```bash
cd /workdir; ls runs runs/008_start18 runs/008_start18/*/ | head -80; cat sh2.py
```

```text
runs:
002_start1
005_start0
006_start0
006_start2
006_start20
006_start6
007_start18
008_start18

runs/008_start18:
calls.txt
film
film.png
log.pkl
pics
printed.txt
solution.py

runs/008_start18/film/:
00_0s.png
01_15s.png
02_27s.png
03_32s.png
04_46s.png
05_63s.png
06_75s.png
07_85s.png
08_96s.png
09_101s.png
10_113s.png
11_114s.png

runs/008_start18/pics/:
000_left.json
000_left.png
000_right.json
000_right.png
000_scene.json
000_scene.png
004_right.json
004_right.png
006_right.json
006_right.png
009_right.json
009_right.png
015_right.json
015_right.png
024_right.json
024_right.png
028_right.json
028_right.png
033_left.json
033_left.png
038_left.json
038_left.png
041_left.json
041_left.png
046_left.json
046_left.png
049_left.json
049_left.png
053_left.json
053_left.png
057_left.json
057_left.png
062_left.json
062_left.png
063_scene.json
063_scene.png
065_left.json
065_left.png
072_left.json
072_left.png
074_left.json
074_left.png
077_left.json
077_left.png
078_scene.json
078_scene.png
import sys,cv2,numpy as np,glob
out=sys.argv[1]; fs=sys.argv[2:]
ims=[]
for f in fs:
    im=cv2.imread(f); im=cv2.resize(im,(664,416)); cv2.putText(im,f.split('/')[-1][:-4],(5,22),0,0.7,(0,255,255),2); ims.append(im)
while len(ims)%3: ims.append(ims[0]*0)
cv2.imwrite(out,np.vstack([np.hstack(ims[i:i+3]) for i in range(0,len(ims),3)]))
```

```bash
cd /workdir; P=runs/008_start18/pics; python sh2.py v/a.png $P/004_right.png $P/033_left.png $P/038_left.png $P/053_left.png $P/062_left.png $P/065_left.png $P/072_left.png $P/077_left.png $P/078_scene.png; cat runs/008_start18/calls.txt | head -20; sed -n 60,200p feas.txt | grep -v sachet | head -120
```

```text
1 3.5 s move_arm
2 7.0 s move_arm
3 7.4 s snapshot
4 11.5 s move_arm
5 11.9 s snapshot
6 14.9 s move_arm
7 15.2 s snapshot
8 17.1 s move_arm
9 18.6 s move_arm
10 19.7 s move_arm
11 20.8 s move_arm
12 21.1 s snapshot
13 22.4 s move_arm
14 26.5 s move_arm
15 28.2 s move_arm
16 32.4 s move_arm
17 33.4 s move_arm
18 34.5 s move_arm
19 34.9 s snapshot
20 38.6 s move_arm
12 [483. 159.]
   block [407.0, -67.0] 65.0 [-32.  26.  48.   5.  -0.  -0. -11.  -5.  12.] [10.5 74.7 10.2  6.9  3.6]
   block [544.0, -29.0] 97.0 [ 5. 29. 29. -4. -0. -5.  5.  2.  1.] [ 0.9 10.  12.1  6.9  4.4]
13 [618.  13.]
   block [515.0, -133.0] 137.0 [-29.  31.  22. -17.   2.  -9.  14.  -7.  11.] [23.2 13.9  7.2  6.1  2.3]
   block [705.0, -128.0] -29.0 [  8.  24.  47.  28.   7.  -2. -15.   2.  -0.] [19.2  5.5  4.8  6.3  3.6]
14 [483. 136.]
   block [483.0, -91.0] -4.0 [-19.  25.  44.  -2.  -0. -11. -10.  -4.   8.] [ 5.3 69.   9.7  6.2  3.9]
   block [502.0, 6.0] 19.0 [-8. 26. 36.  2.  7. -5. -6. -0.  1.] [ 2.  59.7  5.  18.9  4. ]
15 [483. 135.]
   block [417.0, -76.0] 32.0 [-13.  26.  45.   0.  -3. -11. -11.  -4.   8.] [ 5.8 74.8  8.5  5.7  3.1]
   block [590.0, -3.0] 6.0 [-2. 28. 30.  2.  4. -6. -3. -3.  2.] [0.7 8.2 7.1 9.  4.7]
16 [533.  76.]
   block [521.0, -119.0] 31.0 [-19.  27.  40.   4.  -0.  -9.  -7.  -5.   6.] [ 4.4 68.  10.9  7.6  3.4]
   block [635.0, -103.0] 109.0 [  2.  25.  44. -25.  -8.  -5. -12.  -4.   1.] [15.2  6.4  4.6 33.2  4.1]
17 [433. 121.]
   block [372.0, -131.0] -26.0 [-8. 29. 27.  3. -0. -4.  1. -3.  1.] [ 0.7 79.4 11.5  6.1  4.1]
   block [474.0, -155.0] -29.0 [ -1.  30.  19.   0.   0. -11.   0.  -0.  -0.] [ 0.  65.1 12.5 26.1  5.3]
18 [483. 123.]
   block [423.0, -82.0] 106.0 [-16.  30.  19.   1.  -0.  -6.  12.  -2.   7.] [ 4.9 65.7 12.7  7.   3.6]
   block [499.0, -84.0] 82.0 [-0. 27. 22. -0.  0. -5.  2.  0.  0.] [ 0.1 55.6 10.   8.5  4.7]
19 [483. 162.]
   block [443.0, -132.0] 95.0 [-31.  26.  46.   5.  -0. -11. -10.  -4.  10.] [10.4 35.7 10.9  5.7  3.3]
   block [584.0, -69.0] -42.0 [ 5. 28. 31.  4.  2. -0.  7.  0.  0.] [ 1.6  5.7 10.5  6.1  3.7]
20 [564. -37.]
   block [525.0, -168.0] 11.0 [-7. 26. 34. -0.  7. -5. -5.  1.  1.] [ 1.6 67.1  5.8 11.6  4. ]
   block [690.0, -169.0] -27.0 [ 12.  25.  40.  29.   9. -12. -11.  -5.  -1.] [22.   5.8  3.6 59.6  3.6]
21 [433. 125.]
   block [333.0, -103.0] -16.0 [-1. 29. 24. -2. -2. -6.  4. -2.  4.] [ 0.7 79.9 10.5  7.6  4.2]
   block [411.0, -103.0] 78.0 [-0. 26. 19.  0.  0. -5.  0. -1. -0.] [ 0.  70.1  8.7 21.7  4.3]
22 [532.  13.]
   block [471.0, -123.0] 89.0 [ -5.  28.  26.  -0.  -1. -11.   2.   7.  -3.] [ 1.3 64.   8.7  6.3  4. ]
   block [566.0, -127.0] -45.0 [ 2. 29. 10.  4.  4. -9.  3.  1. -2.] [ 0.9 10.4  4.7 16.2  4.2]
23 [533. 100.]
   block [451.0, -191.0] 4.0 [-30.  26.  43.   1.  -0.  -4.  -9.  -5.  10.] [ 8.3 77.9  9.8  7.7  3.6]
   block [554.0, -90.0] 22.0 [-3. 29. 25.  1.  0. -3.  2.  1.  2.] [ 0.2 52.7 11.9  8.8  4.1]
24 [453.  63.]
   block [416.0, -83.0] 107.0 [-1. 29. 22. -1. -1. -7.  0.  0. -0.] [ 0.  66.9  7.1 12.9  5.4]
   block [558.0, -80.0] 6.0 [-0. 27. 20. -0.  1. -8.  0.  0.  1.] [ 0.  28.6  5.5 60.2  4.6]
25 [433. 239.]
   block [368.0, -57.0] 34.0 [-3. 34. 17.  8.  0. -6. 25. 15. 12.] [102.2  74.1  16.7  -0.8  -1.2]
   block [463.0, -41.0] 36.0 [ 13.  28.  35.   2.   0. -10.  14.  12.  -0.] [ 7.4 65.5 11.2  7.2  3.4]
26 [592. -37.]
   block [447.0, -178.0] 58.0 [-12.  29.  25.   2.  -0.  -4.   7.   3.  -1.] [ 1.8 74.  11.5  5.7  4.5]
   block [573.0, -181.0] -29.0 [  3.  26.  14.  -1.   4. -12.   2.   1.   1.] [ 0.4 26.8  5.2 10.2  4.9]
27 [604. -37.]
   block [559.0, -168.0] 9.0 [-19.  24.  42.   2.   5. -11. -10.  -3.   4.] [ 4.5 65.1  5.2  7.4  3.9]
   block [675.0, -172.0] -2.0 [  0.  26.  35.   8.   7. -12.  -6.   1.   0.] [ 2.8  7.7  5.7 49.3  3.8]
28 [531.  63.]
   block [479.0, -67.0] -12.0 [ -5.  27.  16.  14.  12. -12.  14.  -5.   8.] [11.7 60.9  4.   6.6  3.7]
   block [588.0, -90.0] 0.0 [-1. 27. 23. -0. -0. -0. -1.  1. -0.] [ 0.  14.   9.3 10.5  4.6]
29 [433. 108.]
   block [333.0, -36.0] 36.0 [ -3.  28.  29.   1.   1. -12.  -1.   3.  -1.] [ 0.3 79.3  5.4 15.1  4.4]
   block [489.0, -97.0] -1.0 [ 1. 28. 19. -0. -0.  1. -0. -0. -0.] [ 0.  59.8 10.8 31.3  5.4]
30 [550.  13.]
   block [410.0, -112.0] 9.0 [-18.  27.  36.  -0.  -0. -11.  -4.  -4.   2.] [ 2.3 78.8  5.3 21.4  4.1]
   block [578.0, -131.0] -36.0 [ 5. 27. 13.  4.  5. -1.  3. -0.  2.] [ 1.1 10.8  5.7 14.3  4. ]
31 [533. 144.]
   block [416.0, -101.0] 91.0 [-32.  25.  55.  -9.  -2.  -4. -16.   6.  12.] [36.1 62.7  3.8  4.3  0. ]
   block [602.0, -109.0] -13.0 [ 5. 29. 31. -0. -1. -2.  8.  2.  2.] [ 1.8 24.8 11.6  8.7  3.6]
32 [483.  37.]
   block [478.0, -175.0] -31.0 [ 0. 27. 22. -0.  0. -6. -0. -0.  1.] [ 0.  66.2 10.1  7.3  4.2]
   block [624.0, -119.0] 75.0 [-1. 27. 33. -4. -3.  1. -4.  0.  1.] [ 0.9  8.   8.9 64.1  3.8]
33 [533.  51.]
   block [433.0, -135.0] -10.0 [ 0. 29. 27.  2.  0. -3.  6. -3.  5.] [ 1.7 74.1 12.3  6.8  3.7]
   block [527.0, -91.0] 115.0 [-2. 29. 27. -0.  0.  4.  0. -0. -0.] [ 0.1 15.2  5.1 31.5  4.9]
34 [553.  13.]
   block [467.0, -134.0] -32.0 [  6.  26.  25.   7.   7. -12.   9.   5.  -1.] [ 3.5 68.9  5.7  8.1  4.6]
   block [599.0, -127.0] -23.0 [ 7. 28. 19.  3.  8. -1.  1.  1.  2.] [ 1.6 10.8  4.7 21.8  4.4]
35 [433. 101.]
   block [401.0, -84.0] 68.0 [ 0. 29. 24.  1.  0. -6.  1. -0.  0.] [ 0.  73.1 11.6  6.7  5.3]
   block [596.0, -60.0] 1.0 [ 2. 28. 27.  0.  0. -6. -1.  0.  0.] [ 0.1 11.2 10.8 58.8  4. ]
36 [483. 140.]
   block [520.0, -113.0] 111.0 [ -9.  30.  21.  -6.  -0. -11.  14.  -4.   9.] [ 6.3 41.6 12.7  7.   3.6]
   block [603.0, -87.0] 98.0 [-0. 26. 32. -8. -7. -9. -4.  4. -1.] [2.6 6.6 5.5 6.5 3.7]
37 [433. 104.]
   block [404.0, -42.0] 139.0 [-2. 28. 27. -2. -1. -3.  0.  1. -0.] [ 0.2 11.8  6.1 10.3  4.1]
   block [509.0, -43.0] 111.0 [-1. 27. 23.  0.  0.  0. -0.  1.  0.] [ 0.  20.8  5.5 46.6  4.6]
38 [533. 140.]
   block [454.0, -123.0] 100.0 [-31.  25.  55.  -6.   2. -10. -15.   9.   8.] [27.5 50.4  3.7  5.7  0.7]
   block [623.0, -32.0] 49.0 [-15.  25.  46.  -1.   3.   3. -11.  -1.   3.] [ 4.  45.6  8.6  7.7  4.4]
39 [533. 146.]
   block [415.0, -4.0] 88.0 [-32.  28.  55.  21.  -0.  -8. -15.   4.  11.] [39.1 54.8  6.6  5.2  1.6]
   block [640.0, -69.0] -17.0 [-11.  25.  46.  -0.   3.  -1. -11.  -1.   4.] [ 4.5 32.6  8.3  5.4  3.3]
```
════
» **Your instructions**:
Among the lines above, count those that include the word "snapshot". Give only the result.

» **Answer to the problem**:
5